Jesus goes back further than Deuteronomy, all the way to the deeps of time and creation. Genesis goes back farther than Moses. Jesus showed that marriage is hallowed by God at the beginning of time, and therefore those who interpret this law from Deuteronomy as something that allowed them to divorce a spouse for the slightest reason were opening themselves up to the charge of adultery. He therefore created a whole new case law for those who thought they could dispose of women on a whim. They couldn’t.

Later, when his disciples in private seemed to worriedly ask about this, Jesus repeated what he had said. Whoever divorced their spouse and remarried is an adulterer.

More insight can be gained by looking at the next four verses of today’s passage. People brought little children to Jesus, hoping for even a touch from the master’s hand, and the disciples, like many church busybodies, did their best to keep the children at bay, but Jesus, when he saw this, responded indignantly, “Let the little children come to me; do not stop them; for it is to such as these that the kingdom of God belongs.”

At the time of Jesus, children represented one of the most vulnerable populations. They had no rights, and relatively little value, until they were able to share in the family’s craft or agriculture. They were expected to work, and until they worked, they were a waste of time for someone like Jesus, at least in the eyes of the apostles.
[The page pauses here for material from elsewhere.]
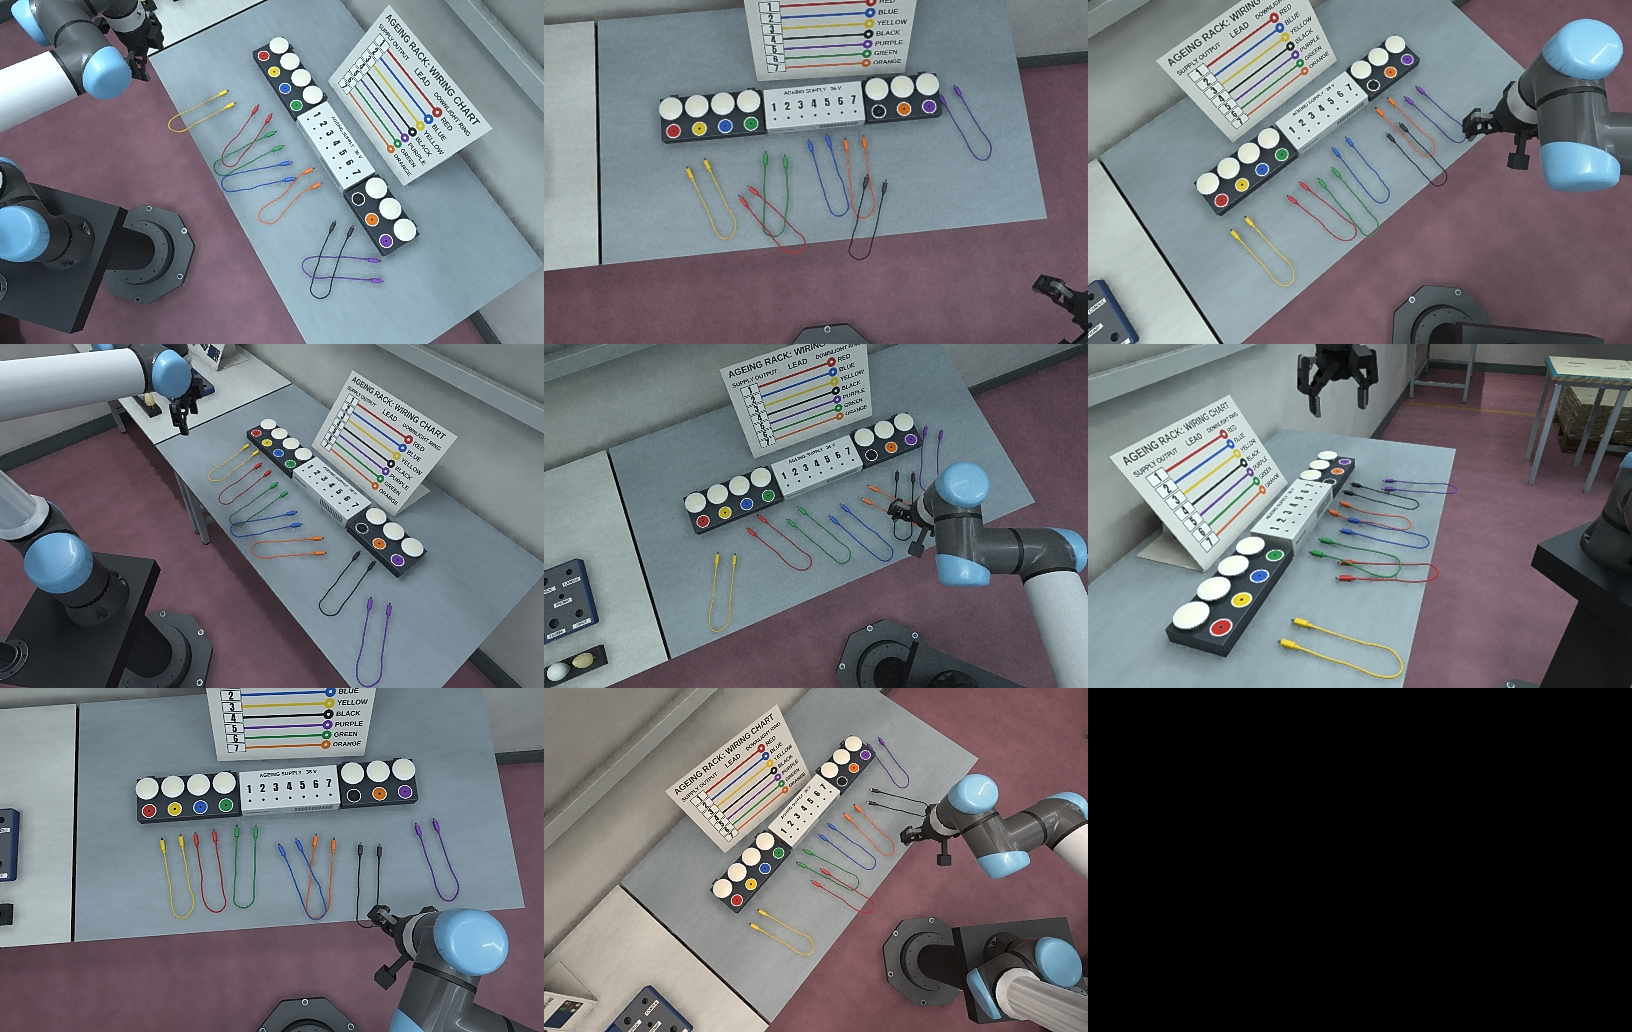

But Jesus told us that those on the margins of society — little children, women, women who have been divorced — are ones God favors. God’s law protects them. God’s people ought to encourage them.

When Jesus said “Truly  I tell you, whoever does not receive the kingdom of God as a little child will never enter it,” he may not have been saying what we usually think he was saying — that there is something pure and innocent about childhood and we need to bring that to the table. No, Jesus was saying that in order to be part of God’s people we can’t act like God owes us anything, as if we were workers paid by the hour or by the job.

Jesus was suggesting that despite our high opinion of ourselves we have no apparent monetary value, much like children before they’re able to help with the family business. Therefore we all, whether we have a high opinion of ourselves or not, depend on God’s grace. All of us are in that position of being given the priceless gift as a child — our value comes from God’s estimation, and not the work we do.

That is what that whole grace thing is about.

If you want a good example of what Jesus thinks about the divorced — see the story about the woman at the well, in the gospel of John. This woman had been married five times, and she wasn’t legally married to her current beaux. Yet Jesus asked her for a drink of water, demonstrating that whatever barriers his society put up against the two of them conversing he was willing to ignore. Jesus offered her the living water, which would sustain her spiritually. And this woman became the evangelist that brought her whole village into the fold.

The truth is, just like that marriage contract I referred to at the beginning of this message, God’s people had worked out over the centuries equitable ways to protect people in marriage, and to protect them in divorce as well.

Divorce is never a great outcome. No one goes into a wedding thinking, “If this doesn’t work out I’ll just bail on the whole marriage thing.” But there are abusers and there are abused people, and no one has the right to tyrannize another human being. In our own time we are recognizing that those who are terrorized, abused, and misused, male or female, have a right to begin anew.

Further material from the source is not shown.